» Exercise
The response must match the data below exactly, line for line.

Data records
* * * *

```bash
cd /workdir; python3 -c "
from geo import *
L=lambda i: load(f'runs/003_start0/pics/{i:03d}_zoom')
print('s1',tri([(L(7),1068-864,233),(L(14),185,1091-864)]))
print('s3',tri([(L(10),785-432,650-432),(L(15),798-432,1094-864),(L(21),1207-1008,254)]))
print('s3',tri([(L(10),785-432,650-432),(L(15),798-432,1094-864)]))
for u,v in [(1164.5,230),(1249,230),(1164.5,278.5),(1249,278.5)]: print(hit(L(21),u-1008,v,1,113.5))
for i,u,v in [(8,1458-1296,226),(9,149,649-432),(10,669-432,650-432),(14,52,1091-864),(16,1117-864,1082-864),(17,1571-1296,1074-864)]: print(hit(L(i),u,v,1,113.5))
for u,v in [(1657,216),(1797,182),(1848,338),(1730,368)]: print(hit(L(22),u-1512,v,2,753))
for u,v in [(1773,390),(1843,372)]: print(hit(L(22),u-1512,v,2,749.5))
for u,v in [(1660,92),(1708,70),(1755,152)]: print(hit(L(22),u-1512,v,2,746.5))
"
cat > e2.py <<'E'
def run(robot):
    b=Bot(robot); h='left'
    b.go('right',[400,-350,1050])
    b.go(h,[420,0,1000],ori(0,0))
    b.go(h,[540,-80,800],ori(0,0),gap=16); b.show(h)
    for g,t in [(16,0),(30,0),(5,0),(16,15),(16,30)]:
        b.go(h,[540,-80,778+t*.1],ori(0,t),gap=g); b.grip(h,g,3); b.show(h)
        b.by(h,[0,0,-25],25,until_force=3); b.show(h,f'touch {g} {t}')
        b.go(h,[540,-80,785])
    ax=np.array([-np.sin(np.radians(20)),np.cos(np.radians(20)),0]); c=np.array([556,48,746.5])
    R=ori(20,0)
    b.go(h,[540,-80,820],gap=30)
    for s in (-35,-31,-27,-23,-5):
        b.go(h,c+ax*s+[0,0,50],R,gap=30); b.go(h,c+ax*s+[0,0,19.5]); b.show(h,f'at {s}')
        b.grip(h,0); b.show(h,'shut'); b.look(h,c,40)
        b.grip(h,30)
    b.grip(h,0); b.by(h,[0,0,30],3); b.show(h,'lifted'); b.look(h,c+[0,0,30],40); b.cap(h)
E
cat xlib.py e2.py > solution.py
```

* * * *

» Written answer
```bash
cd /workdir; python3 -c "
from geo import *
L=lambda i: load(f'runs/003_start0/pics/{i:03d}_zoom')
print('s1',tri([(L(7),1068-864,233),(L(14),185,1091-864)]))
print('s3',tri([(L(10),785-432,650-432),(L(15),798-432,1094-864),(L(21),1207-1008,254)]))
print('s3',tri([(L(10),785-432,650-432),(L(15),798-432,1094-864)]))
for u,v in [(1164.5,230),(1249,230),(1164.5,278.5),(1249,278.5)]: print(hit(L(21),u-1008,v,1,113.5))
for i,u,v in [(8,1458-1296,226),(9,149,649-432),(10,669-432,650-432),(14,52,1091-864),(16,1117-864,1082-864),(17,1571-1296,1074-864)]: print(hit(L(i),u,v,1,113.5))
for u,v in [(1657,216),(1797,182),(1848,338),(1730,368)]: print(hit(L(22),u-1512,v,2,753))
for u,v in [(1773,390),(1843,372)]: print(hit(L(22),u-1512,v,2,749.5))
for u,v in [(1660,92),(1708,70),(1755,152)]: print(hit(L(22),u-1512,v,2,746.5))
"
cat > e2.py <<'E'
def run(robot):
    b=Bot(robot); h='left'
    b.go('right',[400,-350,1050])
    b.go(h,[420,0,1000],ori(0,0))
    b.go(h,[540,-80,800],ori(0,0),gap=16); b.show(h)
    for g,t in [(16,0),(30,0),(5,0),(16,15),(16,30)]:
        b.go(h,[540,-80,778+t*.1],ori(0,t),gap=g); b.grip(h,g,3); b.show(h)
        b.by(h,[0,0,-25],25,until_force=3); b.show(h,f'touch {g} {t}')
        b.go(h,[540,-80,785])
    ax=np.array([-np.sin(np.radians(20)),np.cos(np.radians(20)),0]); c=np.array([556,48,746.5])
    R=ori(20,0)
    b.go(h,[540,-80,820],gap=30)
    for s in (-35,-31,-27,-23,-5):
        b.go(h,c+ax*s+[0,0,50],R,gap=30); b.go(h,c+ax*s+[0,0,19.5]); b.show(h,f'at {s}')
        b.grip(h,0); b.show(h,'shut'); b.look(h,c,40)
        b.grip(h,30)
    b.grip(h,0); b.by(h,[0,0,30],3); b.show(h,'lifted'); b.look(h,c+[0,0,30],40); b.cap(h)
E
cat xlib.py e2.py > solution.py
```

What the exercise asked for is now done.